When She Woke by Hillary Jordan
Set in the not-too-distant future in ultra-conservative Texas, this novel is quite a departure from the author’s first novel, Mudbound, which was set in Post-WWII Midwestern America. And yet, there are parallels: prejudice and stigma, oppression, and a female protagonist with an inner strength and resoluteness to rise above her situation.
When She Woke is a futuristic retelling of The Scarlet Letter, Nathaniel Hawthorne’s 1850 novel about a woman scorned; found guilty of adultery – and bearing a child out-of-wedlock, the product of that adultery – Hester Prynne is sentenced to wear a blazing scarlet letter A on her person so that all who might see her will know of her crime. When She Woke’s Hannah Payne (the protagonist’s name is only one on a list of similarities to The Scarlet Letter; both heroines are seamstresses, and like Scarlet’s Hester, Hannah names her aborted fetus Pearl in an exceedingly creepy scene) is convicted of murder and sentenced to sixteen years of melachroming – the process developed by which a person’s genes are altered so as to render their skin, from head to toe, a monochromatic color to fit their “crime.” Hannah’s crime is abortion and her punishment is living for the next 16 years as a “Red” – scarlet from head to toe – and forced infertility by way of a surgical implant.

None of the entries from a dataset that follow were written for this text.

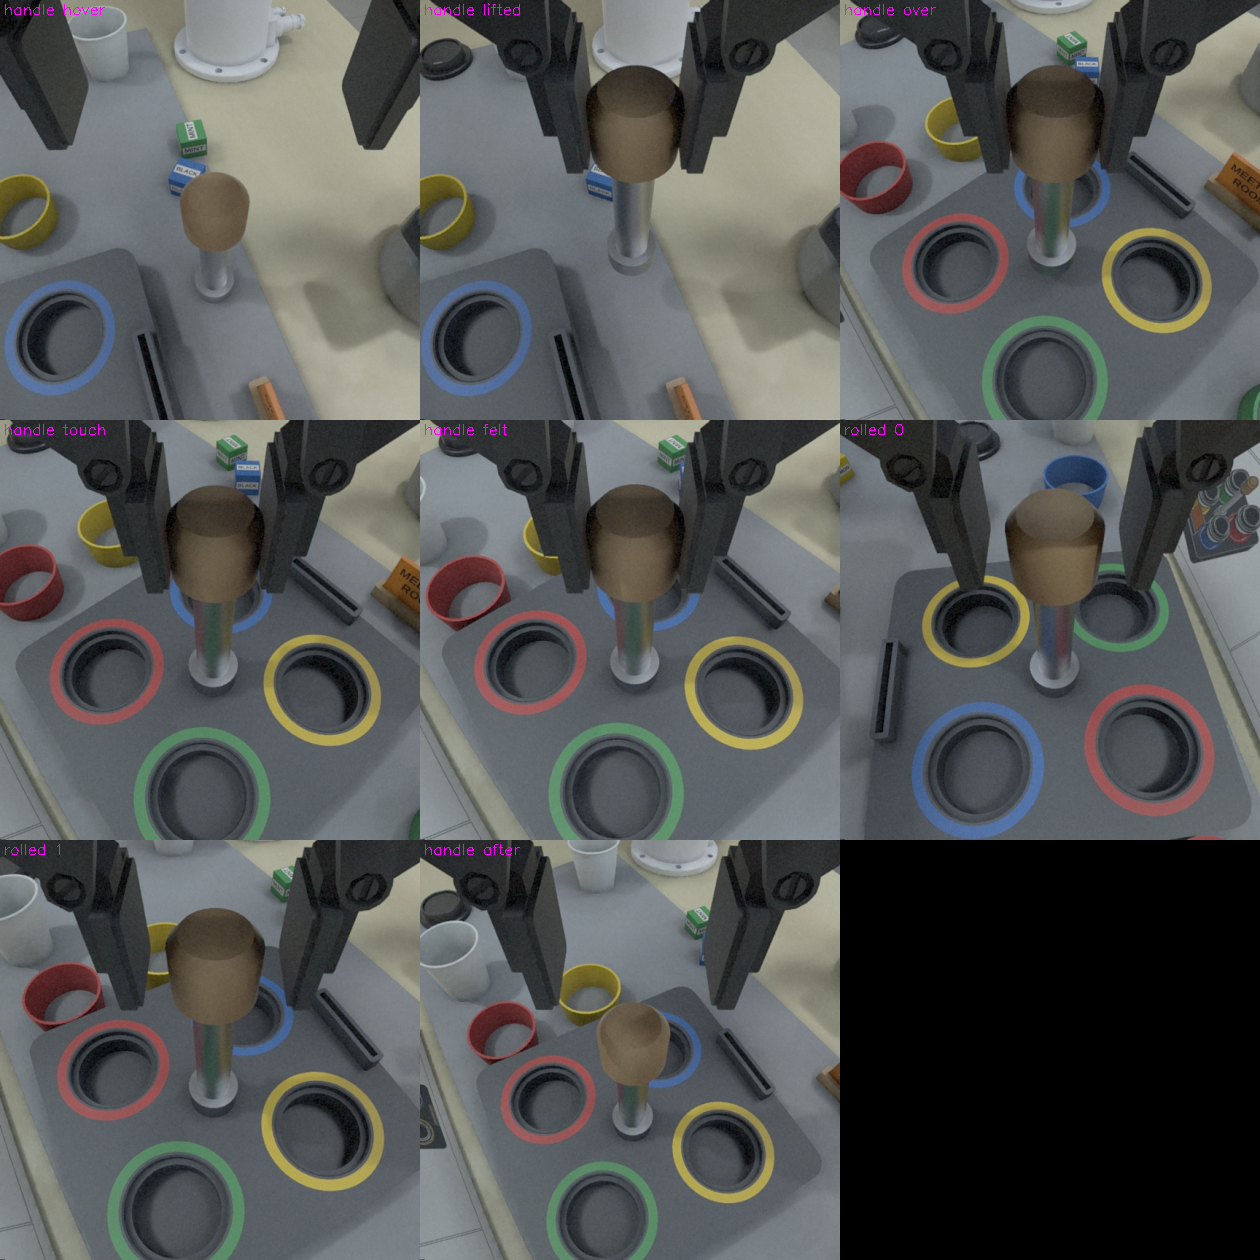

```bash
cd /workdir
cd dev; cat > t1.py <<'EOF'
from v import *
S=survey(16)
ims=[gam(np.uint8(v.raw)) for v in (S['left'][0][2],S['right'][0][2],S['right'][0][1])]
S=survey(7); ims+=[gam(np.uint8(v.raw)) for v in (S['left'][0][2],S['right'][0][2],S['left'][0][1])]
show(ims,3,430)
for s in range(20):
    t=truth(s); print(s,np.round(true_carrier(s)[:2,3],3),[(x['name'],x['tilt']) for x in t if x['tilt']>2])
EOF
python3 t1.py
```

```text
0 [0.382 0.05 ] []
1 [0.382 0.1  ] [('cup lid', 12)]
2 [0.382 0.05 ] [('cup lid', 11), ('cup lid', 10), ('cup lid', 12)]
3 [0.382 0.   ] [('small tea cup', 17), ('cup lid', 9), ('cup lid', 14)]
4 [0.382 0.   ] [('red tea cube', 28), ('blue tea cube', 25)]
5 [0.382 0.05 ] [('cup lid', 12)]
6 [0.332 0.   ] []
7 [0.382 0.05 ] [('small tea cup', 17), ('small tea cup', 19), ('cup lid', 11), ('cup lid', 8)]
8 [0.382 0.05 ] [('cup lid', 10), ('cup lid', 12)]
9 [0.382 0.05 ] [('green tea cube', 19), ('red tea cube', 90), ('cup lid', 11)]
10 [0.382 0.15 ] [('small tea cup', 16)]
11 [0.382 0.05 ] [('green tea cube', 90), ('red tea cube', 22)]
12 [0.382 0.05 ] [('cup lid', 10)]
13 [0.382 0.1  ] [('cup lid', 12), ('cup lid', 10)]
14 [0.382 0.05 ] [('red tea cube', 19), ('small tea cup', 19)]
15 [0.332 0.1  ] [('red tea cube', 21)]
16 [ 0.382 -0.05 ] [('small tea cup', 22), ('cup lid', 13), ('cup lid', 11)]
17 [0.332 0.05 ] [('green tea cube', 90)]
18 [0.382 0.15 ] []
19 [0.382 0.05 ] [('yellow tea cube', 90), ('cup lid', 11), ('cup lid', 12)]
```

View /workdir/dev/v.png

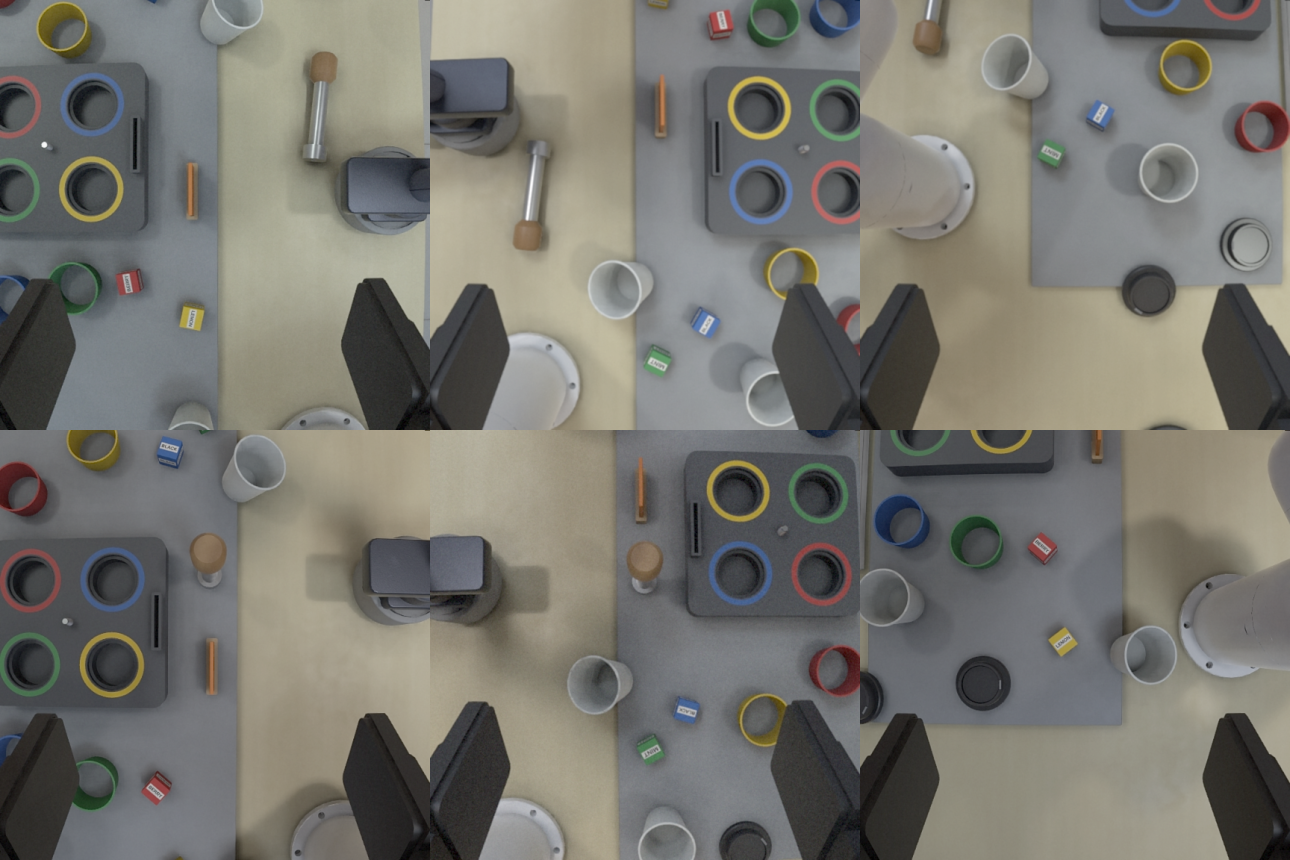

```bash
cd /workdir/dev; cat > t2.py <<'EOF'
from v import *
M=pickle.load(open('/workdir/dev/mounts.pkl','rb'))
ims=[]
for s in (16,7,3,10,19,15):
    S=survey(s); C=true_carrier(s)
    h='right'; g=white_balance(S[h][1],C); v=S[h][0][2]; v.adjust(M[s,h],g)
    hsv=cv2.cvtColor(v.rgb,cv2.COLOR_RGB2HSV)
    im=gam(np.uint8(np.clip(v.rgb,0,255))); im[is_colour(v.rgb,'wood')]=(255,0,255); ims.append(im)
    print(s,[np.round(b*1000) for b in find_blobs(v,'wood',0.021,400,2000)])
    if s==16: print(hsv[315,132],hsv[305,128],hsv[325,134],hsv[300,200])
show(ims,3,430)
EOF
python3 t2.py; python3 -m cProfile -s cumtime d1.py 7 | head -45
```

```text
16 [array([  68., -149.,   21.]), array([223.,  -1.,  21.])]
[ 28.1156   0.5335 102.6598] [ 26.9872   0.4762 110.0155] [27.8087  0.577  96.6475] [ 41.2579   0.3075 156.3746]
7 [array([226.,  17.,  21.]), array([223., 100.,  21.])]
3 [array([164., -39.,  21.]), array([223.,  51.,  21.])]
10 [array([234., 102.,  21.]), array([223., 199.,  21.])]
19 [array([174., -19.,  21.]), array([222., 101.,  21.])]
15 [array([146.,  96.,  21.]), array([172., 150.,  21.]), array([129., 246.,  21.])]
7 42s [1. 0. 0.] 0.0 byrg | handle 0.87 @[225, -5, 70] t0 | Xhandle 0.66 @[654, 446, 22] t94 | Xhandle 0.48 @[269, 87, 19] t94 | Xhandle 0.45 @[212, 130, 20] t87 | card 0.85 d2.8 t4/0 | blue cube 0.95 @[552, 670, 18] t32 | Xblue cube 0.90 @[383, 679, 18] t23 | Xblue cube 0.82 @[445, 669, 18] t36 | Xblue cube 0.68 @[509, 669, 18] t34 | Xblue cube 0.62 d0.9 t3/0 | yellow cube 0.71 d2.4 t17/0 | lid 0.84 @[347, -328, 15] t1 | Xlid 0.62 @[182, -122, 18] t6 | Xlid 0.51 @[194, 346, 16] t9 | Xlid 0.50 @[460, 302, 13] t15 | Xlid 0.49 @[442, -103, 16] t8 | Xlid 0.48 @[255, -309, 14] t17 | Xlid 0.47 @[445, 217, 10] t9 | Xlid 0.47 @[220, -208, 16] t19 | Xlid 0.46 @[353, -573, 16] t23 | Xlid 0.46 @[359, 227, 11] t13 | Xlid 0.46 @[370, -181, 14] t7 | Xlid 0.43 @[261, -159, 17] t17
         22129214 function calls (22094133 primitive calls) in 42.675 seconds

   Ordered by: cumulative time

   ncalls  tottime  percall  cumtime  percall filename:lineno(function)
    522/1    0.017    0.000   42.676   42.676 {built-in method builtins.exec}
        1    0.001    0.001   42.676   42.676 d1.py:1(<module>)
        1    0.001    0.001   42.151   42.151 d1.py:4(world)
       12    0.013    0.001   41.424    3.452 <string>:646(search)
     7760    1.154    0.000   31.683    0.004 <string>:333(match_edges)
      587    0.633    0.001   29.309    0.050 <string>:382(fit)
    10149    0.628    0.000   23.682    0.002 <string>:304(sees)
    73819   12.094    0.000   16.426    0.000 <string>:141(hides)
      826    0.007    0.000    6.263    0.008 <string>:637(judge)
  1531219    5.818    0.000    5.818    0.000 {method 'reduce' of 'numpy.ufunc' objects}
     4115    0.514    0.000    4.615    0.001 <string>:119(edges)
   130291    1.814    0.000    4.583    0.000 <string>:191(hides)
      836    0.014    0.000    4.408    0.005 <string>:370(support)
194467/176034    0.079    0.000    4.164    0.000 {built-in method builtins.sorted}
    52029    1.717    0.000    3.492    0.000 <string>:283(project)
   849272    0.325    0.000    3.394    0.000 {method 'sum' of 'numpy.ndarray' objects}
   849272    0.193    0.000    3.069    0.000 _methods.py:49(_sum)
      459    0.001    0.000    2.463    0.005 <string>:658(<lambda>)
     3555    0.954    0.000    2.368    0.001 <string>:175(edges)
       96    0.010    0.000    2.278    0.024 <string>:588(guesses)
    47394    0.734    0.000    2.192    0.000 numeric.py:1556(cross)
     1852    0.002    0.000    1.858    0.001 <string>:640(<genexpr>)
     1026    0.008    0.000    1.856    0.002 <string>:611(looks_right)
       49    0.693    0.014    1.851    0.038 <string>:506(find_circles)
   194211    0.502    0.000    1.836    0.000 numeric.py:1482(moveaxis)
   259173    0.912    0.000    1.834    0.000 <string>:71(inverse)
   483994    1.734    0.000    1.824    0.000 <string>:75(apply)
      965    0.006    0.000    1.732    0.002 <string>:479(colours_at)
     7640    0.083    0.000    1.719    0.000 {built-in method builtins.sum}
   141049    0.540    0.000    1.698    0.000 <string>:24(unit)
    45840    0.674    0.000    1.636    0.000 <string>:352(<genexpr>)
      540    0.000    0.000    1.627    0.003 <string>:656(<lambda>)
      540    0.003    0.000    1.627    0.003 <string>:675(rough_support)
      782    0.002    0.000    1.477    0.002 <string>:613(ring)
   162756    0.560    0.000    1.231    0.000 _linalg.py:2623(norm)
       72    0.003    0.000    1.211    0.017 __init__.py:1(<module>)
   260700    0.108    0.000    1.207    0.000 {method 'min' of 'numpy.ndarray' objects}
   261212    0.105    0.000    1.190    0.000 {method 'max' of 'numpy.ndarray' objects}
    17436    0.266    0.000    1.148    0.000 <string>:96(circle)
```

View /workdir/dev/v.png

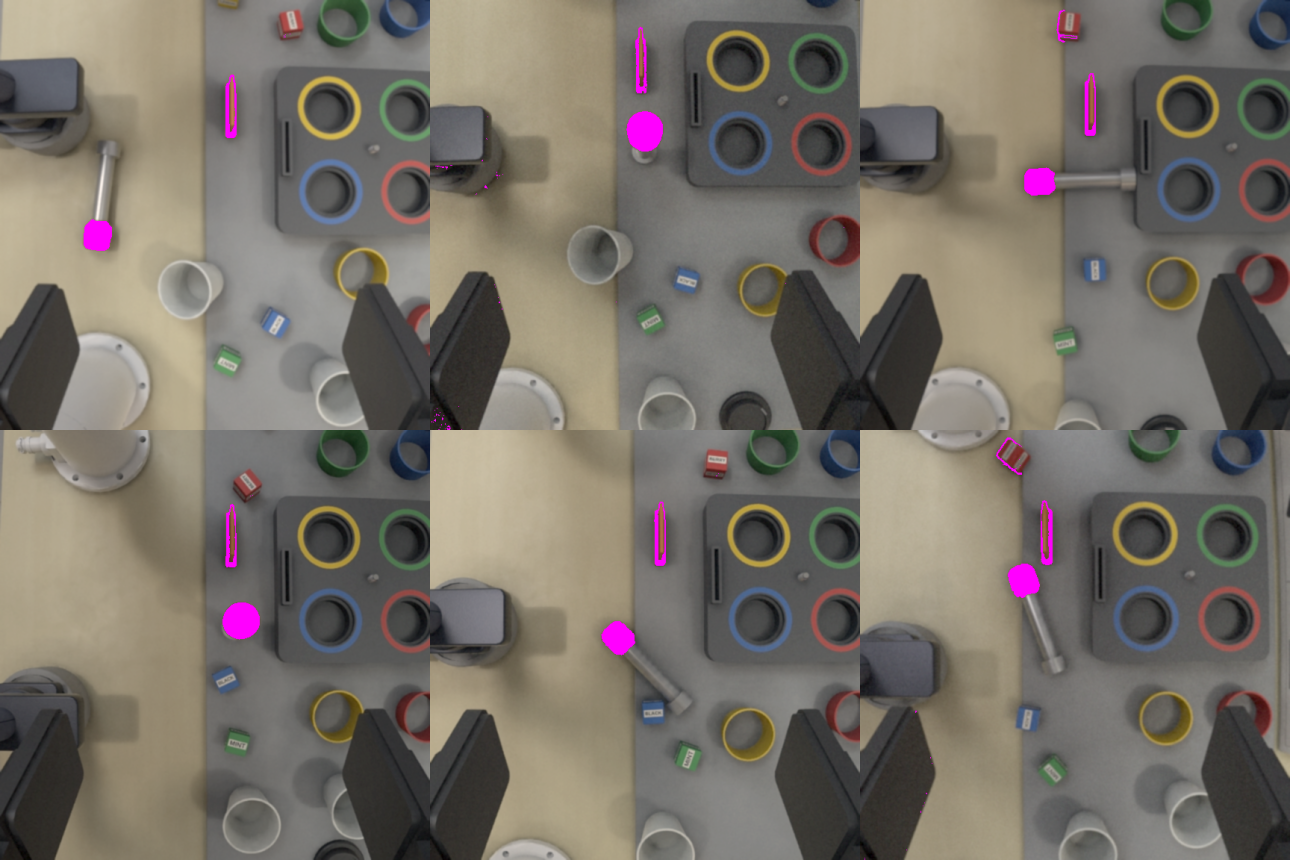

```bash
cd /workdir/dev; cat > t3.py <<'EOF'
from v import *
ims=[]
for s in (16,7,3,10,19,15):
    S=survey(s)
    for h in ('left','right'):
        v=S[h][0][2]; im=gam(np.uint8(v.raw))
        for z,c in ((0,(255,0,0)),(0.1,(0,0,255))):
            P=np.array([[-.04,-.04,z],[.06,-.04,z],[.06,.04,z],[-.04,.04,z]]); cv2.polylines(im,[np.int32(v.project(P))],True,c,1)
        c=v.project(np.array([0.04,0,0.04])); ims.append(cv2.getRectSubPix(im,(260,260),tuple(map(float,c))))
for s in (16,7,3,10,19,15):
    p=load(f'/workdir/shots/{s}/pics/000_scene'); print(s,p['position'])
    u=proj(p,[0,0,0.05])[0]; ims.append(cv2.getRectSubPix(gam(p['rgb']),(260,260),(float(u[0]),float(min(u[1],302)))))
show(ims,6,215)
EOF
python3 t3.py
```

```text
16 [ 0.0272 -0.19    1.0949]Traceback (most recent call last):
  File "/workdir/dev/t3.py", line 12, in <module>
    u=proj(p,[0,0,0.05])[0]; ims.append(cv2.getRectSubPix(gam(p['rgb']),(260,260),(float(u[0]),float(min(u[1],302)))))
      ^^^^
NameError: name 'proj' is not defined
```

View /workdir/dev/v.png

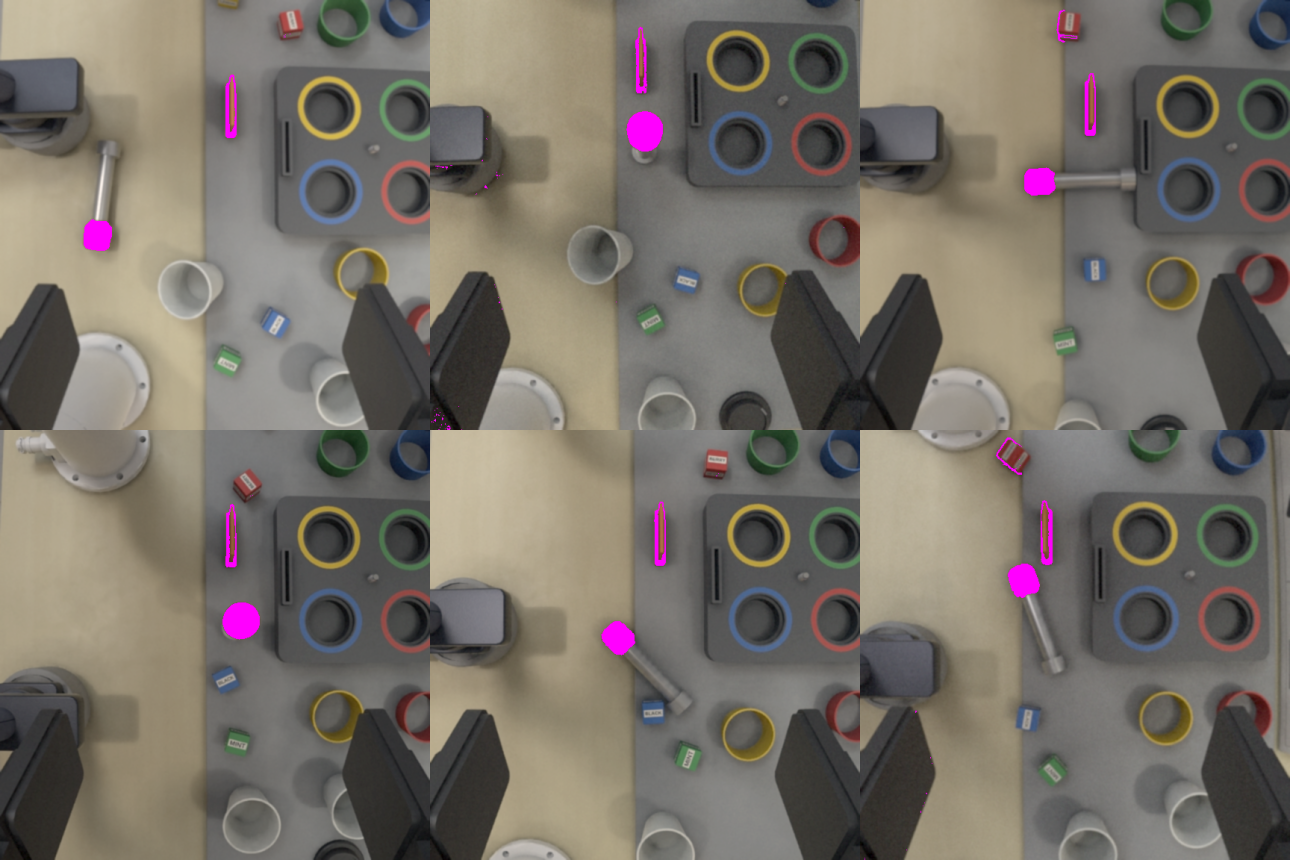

Raised by a devoutly Christian family in an era when there is no separation of Church and State in America, Hannah had dedicated her life to the church and family, and living a virtuous life. When Reverend Aiden Dale, a charismatic, world-famous pastor enters her life, however, the mutual attraction can’t be denied by either of them, and eventually, predictably, though he is a married man, the two succumb to an illicit affair which results in Hannah’s pregnancy. Out of fear of the ramifications of raising an illegitimate child alone, and knowing that a man in Reverend Dale’s position could not acknowledge or help her raise the child, Hannah decides that an abortion is the her only option, and really, the most humane option for all concerned. However, abortion is now illegal and considered murder in the first degree. Unfortunately, she is apprehended immediately after her abortion, the authorities having been tipped off by suspicious neighbors.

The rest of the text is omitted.